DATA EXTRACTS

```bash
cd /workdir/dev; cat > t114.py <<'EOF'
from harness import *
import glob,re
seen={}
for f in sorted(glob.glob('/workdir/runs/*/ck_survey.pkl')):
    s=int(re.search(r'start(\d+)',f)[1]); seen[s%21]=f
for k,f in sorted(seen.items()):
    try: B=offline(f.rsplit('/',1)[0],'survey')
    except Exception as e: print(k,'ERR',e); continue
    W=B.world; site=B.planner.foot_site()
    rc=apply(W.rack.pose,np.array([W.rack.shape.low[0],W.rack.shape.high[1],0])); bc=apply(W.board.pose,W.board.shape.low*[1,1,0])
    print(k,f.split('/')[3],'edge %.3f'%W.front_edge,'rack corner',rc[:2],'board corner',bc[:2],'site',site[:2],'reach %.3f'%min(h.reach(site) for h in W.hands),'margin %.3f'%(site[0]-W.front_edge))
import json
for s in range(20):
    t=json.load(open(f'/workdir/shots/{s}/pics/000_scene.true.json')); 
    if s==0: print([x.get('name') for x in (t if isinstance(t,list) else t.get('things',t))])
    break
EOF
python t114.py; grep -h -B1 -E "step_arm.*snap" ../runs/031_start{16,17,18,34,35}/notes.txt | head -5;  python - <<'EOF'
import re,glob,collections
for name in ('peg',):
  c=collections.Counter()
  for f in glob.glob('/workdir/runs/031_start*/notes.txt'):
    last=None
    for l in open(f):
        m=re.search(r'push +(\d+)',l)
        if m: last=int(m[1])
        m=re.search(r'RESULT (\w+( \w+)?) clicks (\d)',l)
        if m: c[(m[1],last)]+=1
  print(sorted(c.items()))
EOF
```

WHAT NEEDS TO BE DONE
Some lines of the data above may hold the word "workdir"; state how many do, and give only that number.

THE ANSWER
4